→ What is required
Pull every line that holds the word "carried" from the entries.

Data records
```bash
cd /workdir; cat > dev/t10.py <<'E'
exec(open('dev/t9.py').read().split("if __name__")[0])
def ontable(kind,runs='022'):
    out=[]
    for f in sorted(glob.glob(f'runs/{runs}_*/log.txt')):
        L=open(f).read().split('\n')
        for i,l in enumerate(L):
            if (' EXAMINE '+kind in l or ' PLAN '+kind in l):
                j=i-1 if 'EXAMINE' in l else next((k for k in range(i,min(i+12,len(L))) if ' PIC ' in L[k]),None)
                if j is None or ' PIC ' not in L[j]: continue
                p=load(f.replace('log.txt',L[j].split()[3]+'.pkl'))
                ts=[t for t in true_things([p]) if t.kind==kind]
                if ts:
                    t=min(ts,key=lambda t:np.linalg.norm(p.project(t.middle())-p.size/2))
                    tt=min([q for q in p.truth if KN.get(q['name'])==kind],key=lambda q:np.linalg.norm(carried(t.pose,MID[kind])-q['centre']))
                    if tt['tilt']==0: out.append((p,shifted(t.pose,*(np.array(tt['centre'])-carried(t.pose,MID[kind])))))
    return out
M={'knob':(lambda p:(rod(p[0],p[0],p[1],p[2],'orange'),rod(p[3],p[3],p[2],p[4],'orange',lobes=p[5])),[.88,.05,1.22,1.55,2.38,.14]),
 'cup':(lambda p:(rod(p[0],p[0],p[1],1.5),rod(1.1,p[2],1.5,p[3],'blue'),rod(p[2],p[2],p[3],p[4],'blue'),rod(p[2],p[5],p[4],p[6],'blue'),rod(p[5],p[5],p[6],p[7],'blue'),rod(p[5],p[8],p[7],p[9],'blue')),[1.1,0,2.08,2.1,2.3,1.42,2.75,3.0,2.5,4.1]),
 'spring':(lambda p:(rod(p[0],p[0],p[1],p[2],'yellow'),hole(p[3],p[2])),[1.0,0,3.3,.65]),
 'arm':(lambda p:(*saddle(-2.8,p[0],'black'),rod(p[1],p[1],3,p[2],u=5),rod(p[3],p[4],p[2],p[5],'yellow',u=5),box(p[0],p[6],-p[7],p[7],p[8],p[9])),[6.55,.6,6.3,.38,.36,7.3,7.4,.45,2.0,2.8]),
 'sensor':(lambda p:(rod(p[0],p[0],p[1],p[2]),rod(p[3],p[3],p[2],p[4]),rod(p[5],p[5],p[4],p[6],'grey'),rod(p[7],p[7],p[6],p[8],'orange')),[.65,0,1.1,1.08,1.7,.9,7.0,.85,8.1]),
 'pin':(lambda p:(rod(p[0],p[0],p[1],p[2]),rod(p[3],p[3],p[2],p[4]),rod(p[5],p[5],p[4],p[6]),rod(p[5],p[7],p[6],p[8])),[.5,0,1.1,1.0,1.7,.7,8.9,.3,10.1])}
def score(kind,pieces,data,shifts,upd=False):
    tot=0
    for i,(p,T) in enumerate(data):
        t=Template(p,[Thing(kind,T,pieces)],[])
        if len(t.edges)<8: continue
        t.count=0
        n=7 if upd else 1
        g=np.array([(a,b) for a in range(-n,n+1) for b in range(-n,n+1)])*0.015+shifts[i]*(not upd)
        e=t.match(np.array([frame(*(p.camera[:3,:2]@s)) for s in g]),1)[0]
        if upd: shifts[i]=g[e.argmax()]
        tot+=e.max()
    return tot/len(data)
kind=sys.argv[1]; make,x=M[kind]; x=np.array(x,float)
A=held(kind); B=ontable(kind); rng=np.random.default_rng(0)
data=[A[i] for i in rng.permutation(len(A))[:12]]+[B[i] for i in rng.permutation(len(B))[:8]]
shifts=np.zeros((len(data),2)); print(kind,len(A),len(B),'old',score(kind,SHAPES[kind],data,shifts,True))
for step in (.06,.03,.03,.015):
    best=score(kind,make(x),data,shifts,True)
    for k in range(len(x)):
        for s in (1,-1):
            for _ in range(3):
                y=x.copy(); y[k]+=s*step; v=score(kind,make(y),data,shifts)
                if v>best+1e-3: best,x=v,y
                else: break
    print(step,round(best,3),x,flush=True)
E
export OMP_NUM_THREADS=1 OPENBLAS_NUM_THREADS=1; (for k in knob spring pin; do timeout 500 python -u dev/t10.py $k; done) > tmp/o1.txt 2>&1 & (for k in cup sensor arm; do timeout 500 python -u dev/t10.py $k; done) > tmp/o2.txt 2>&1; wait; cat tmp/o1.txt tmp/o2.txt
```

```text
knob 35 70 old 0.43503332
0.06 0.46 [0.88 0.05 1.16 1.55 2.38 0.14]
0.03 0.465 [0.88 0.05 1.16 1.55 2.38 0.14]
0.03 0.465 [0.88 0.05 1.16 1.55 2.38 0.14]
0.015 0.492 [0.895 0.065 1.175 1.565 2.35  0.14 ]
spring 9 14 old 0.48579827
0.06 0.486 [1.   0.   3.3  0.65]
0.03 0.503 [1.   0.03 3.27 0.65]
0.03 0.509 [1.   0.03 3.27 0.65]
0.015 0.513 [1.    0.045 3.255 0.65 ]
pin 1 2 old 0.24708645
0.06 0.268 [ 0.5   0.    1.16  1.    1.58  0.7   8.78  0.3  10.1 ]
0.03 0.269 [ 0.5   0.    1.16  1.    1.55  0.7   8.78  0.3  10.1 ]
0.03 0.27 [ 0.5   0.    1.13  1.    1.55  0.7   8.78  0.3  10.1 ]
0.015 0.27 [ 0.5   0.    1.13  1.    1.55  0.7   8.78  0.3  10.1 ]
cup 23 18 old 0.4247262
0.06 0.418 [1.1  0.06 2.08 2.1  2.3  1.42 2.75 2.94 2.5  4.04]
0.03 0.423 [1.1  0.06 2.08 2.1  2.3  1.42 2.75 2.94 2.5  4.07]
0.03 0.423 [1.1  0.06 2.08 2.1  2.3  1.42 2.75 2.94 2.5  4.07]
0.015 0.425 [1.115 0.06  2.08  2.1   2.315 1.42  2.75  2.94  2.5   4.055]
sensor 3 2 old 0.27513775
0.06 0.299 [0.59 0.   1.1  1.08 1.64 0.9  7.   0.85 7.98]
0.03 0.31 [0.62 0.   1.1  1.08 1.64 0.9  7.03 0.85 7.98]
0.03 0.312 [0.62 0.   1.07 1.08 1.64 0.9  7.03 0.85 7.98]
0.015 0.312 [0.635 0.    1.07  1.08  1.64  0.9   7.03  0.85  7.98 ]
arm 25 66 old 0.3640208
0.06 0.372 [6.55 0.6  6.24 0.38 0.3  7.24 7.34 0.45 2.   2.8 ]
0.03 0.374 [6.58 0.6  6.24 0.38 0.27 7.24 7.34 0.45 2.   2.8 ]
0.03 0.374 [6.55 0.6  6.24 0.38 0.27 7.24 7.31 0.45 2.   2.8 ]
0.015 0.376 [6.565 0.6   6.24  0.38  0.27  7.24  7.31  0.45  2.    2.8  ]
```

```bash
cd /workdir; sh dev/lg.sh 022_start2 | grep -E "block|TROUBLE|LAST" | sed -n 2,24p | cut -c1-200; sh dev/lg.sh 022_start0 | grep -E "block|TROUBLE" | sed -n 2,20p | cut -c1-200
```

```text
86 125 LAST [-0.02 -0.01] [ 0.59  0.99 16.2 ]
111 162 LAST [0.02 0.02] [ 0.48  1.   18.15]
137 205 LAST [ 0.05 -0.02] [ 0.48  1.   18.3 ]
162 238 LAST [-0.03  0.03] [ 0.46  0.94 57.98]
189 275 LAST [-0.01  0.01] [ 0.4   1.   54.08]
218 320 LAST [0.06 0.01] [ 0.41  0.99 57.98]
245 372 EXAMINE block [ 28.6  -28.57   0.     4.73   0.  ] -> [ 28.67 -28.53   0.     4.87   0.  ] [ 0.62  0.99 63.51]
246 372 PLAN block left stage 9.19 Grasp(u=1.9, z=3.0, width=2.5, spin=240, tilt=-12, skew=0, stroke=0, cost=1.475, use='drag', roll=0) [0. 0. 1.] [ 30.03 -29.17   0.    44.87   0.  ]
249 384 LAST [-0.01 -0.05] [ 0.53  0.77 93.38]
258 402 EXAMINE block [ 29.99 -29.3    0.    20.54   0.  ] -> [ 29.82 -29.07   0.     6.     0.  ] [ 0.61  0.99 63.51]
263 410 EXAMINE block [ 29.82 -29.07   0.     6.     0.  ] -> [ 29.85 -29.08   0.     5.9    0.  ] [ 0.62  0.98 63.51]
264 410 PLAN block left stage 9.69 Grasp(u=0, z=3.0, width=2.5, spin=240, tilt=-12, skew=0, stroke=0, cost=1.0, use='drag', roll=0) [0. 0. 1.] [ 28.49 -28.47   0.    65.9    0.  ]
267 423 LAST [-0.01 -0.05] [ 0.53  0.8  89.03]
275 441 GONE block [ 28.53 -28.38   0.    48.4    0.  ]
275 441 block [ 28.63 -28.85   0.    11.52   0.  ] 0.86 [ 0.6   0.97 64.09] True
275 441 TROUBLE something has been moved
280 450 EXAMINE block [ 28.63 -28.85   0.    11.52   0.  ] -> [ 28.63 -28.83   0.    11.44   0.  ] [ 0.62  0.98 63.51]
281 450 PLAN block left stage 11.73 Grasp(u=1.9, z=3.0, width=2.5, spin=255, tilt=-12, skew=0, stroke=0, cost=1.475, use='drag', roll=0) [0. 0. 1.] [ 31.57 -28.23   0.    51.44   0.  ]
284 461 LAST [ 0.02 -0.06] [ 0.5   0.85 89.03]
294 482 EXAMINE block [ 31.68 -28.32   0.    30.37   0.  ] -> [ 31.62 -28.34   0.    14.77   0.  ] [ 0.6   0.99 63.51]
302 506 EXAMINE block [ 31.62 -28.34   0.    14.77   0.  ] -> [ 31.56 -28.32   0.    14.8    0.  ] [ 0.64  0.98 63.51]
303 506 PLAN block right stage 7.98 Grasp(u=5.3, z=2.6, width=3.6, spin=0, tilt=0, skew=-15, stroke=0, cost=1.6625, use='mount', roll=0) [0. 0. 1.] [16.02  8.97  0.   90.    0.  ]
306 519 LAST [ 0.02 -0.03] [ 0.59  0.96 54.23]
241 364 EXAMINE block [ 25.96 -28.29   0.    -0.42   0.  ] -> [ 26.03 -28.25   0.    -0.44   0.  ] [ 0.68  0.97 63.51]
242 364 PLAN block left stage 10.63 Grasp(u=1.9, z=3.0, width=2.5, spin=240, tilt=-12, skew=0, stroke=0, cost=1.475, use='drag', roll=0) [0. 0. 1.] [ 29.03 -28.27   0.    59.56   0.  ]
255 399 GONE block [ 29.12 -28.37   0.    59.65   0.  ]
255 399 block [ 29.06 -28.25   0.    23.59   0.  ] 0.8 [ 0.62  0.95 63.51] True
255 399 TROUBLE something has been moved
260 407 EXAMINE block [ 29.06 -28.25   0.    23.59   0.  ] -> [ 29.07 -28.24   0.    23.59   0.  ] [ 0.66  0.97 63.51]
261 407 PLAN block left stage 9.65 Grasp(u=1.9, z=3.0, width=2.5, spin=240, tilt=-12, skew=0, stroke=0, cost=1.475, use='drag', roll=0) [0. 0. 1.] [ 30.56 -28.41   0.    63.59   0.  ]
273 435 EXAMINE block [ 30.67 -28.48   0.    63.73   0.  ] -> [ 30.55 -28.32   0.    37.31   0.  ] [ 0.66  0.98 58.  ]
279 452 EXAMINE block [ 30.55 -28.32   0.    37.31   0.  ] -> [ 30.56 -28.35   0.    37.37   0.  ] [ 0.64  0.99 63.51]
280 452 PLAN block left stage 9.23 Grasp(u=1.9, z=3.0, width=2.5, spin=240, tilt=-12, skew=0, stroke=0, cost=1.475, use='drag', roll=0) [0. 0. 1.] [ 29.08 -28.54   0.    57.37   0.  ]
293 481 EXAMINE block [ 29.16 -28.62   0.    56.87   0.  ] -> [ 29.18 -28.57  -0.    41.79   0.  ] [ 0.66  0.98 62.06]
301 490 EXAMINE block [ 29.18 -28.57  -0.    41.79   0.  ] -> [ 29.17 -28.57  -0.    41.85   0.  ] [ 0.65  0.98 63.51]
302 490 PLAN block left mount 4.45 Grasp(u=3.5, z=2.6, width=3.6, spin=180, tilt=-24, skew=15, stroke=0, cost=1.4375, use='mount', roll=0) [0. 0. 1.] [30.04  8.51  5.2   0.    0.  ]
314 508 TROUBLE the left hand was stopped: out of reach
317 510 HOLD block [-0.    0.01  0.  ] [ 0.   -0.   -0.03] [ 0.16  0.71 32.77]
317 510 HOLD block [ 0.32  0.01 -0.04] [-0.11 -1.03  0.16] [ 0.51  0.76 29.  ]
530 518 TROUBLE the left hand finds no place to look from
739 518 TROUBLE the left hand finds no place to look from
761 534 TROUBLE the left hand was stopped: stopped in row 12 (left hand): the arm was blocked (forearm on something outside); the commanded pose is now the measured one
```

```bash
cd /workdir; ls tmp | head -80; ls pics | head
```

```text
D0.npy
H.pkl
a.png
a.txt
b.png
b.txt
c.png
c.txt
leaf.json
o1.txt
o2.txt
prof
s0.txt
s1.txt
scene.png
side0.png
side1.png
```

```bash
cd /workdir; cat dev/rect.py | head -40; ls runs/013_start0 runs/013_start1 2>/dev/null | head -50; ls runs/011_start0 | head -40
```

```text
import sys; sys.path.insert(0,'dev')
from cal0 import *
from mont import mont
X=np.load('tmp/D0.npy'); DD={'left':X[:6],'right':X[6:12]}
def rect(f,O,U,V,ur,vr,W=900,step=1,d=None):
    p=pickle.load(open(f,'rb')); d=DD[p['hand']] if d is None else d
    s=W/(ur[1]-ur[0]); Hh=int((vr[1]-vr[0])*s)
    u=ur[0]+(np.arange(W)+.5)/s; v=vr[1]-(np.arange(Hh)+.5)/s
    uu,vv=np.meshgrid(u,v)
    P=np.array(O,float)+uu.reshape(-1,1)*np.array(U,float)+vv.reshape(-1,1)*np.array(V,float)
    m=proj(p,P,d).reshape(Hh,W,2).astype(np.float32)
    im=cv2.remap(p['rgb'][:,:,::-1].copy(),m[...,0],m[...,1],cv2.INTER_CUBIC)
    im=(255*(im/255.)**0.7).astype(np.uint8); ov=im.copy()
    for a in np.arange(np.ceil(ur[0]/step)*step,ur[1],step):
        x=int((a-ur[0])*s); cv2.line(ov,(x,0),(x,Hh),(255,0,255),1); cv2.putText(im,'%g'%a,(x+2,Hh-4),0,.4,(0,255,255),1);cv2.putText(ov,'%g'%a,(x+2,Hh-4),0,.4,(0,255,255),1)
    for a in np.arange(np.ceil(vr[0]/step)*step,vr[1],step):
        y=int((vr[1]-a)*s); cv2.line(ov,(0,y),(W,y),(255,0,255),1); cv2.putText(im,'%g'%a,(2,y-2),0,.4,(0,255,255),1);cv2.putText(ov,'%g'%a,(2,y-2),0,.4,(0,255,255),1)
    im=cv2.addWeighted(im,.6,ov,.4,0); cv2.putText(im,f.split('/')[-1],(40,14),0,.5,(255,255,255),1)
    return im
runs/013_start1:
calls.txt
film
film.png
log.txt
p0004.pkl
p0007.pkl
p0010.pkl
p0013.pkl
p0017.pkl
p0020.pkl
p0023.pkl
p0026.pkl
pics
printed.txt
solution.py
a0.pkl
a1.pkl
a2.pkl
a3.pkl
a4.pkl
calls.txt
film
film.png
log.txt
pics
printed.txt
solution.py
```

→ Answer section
                    tt=min([q for q in p.truth if KN.get(q['name'])==kind],key=lambda q:np.linalg.norm(carried(t.pose,MID[kind])-q['centre']))
                    if tt['tilt']==0: out.append((p,shifted(t.pose,*(np.array(tt['centre'])-carried(t.pose,MID[kind])))))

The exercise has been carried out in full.